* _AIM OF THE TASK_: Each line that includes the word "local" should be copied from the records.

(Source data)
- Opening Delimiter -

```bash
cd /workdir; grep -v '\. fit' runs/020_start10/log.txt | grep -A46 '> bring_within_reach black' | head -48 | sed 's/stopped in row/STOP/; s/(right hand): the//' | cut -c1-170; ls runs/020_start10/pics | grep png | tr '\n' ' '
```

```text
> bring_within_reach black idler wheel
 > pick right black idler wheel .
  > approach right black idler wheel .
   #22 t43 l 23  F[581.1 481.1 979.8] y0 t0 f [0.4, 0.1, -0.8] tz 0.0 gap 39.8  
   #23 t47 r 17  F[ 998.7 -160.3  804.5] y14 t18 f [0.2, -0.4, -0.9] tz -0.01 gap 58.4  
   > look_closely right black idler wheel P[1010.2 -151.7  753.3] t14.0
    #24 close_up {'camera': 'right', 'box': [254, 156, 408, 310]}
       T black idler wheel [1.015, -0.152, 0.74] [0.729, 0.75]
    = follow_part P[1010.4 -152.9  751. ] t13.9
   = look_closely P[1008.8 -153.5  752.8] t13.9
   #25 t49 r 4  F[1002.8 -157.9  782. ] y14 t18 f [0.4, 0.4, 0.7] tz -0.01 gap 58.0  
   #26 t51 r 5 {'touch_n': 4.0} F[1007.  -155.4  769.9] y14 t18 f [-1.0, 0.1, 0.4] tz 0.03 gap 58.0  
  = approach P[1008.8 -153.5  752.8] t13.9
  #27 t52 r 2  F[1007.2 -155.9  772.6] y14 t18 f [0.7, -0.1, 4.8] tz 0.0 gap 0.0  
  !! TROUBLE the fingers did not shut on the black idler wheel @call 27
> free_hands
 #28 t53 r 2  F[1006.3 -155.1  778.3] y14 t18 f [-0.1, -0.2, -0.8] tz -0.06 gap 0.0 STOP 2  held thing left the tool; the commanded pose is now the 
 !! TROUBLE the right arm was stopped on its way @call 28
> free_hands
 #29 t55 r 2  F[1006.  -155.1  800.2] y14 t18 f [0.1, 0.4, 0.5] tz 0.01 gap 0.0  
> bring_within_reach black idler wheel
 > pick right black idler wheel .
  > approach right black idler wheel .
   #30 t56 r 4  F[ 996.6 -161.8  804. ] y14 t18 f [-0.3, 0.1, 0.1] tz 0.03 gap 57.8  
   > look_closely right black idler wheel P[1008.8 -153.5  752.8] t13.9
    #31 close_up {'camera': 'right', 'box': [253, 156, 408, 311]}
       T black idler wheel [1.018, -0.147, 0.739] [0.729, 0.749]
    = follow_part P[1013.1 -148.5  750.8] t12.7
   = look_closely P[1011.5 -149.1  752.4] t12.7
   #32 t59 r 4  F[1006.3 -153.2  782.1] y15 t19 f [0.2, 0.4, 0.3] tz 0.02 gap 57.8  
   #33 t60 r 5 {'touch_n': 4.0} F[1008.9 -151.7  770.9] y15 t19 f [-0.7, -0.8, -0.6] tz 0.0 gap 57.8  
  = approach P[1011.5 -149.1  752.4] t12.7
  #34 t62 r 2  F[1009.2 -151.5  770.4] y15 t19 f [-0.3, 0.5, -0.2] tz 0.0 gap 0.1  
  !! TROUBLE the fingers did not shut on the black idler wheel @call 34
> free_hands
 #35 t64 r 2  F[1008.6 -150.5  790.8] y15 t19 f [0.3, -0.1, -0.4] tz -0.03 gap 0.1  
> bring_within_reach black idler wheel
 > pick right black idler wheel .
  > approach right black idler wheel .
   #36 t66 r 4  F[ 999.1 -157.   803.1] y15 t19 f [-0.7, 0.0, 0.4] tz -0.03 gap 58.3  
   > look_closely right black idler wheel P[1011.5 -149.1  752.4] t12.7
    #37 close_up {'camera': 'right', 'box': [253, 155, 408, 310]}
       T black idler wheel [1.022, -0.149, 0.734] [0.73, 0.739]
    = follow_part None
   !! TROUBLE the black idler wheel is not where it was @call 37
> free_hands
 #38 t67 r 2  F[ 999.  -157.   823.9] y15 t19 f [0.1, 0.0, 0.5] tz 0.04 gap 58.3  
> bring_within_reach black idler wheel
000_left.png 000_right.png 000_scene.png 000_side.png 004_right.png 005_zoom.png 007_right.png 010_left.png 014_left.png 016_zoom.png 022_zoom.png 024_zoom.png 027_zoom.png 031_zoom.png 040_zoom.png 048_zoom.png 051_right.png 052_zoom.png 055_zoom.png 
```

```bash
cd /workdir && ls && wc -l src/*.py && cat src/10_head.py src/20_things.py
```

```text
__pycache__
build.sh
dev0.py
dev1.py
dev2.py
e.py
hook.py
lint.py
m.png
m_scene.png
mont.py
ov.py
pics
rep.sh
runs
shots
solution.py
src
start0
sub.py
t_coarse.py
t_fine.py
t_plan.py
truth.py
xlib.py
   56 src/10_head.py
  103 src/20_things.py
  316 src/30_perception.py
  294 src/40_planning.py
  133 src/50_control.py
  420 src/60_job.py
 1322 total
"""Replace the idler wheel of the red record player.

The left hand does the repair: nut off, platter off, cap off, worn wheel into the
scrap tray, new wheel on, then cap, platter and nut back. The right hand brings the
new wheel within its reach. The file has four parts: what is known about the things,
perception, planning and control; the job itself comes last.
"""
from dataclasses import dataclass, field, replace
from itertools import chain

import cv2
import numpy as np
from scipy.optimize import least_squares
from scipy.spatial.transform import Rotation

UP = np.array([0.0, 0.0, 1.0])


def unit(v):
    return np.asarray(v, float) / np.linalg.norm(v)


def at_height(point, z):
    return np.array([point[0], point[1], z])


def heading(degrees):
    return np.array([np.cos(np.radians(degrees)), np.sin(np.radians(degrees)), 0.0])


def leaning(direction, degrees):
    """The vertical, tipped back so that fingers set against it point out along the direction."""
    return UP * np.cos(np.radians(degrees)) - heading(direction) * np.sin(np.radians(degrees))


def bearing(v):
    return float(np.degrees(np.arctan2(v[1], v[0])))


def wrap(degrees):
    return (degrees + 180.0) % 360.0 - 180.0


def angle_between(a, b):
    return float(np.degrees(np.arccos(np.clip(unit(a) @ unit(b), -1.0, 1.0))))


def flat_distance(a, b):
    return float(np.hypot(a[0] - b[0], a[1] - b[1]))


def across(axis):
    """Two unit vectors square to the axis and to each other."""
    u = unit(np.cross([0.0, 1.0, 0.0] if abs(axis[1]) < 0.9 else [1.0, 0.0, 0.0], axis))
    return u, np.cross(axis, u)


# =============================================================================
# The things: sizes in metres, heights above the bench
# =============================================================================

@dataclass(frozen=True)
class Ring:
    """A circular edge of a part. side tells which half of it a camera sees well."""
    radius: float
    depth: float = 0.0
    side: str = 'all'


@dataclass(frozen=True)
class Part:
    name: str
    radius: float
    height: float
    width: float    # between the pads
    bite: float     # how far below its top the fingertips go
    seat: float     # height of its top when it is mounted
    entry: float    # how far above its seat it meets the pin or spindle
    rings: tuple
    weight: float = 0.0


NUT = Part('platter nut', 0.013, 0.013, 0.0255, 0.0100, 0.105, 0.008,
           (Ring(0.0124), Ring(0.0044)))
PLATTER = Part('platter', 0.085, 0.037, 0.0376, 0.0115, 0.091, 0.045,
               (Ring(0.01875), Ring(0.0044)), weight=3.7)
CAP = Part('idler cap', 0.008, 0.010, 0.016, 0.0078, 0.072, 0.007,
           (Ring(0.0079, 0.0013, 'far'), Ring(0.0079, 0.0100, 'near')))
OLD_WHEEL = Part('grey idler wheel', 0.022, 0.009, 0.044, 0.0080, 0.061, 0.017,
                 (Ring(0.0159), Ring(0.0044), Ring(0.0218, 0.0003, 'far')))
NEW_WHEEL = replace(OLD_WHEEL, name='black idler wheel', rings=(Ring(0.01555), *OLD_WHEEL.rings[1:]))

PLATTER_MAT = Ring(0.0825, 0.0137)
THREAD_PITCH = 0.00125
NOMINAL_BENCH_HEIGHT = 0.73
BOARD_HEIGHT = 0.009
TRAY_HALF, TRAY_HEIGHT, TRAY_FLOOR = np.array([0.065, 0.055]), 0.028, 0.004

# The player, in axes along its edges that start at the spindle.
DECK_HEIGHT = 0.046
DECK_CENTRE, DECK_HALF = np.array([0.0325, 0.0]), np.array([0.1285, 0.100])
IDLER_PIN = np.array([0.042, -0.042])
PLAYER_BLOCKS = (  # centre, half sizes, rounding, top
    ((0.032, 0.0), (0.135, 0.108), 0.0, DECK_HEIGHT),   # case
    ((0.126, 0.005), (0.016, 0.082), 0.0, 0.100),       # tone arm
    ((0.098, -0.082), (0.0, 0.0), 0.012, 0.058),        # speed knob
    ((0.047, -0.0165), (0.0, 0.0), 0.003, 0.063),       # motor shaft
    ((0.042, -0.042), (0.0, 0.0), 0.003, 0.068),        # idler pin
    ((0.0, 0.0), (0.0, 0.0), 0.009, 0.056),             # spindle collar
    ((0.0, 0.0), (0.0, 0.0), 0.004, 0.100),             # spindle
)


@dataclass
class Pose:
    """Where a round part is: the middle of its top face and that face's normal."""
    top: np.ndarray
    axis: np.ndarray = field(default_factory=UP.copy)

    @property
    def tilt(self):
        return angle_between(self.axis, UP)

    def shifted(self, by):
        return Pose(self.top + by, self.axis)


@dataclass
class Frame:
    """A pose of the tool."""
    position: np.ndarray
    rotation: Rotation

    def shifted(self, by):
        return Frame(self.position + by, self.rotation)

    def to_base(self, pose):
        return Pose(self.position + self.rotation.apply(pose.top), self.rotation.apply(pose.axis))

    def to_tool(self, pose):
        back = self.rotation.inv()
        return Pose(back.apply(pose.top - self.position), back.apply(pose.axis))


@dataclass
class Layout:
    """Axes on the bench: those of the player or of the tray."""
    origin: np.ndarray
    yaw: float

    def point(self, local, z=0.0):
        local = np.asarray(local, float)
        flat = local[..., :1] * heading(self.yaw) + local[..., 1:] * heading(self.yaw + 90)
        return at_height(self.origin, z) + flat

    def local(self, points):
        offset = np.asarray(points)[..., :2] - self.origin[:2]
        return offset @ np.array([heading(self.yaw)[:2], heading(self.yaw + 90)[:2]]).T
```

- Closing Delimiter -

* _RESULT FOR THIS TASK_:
    def point(self, local, z=0.0):
        local = np.asarray(local, float)
        flat = local[..., :1] * heading(self.yaw) + local[..., 1:] * heading(self.yaw + 90)
    def local(self, points):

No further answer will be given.